Nova Scotia, my old stomping ground, is not known for its mountainous terrain, the closest hill (or bump, or mosquito bite) was an hour away.  Despite this, there was an active skiing community that I longed to be a part of, even though my parents didn’t ski and it was prohibitively expensive.

Here is where having several older siblings of driving age is an asset (because sharing one box of cookies amongst nine children certainly wasn’t).  My sister was part of this hot-rod skiing community, and she took my pain-in-the-butt-ten-year-old self, for some reason, skiing once a year for a spell.

My siblings liberally chime in about my many misgivings as a child  – and now adult – but even they will admit I was a joy to teach skiing; I’ve probably not been as keen or as excited about learning anything since.  They may, however, have been embarrassed to be associated with me, since my thrown-together, borrowed ski ensemble resembled a garage sale more than an outfit.

I wish I had a picture to show my own kids, who’s splashy ski suits and matching gloves and helmets never seem to make their grade.  I grit my teeth.

Ella, not so happy

I remember refusing to go in for lunch, choosing to eat a sandwich instead while in line for the t-bar (It was all t-bars and rope tows in those days, so sitting down was out of the question).  I remember thinking my hands were going to fall off from cold, but not wanting to complain in case I was made to go inside.  I remember drinking nothing, despite almost unbearable thirst, so that I wouldn’t have to go to the bathroom.  I remember legs shaking from fatigue, and swallowing snot in lieu of finding Kleenex.

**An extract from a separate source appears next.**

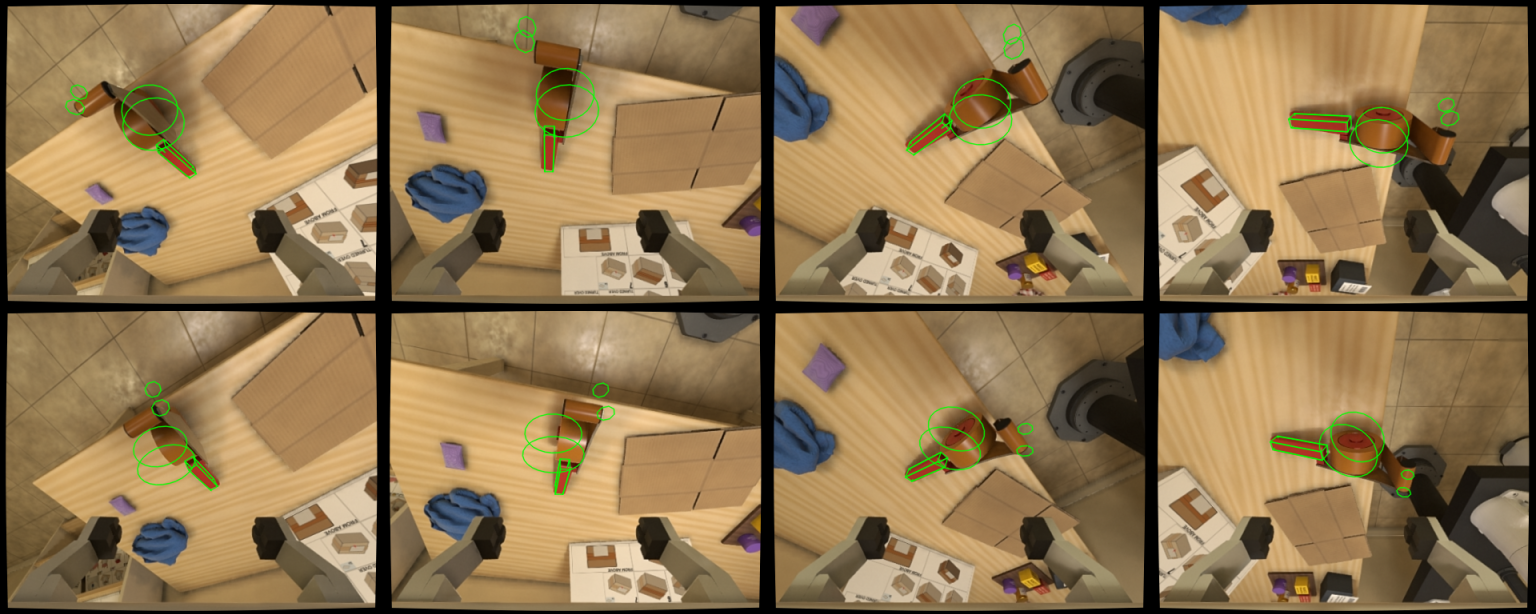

Granted, I am not as hard core these days, but you see where I’m going with this: I was so thankful for the opportunity to ski that I thought I’d never have, I was determined to make the most of it.  Those nights when I came home from the slopes, I would lay in bed with the sensation of the t-bar pulling me up the hill, reliving each moment of my ski day.

None of my children have this ski bug, despite the phenomenal ski terrain at our doorstep and access to the best instruction in the world.  Kids today.  The mere mention of going skiing sends them into a tirade of reasons why we shouldn’t.  It breaks my heart.  If I hadn’t birthed them myself, I would be seriously questioning their DNA.

Like playing golf is a good way of ruining a nice walk, skiing with my children was the worst way to spend a day that I could think of.  The expense and time of suiting them all up, only to log three runs between hot chocolate/lunch/pee/cold feet breaks, not to mention the tears and complaints, was not worth the colossal effort.

But there is hope on the horizon.

On New Year’s day, under the ideal conditions of a bluebird sky, temperature inversion, and no line ups, I had a pleasant ski day with my children.  We stuck to very doable blue runs, had fun with jumps in the terrain garden, and raced through the gates on the GMC race course.  This is big news in my life.

Finally, all smiles

I learned years ago that my children will be the opposite of me, despite my best laid plans; but where skiing is involved I might win the day yet.  Very fitting with my New Year’s mantra: Anything is possible in 2011.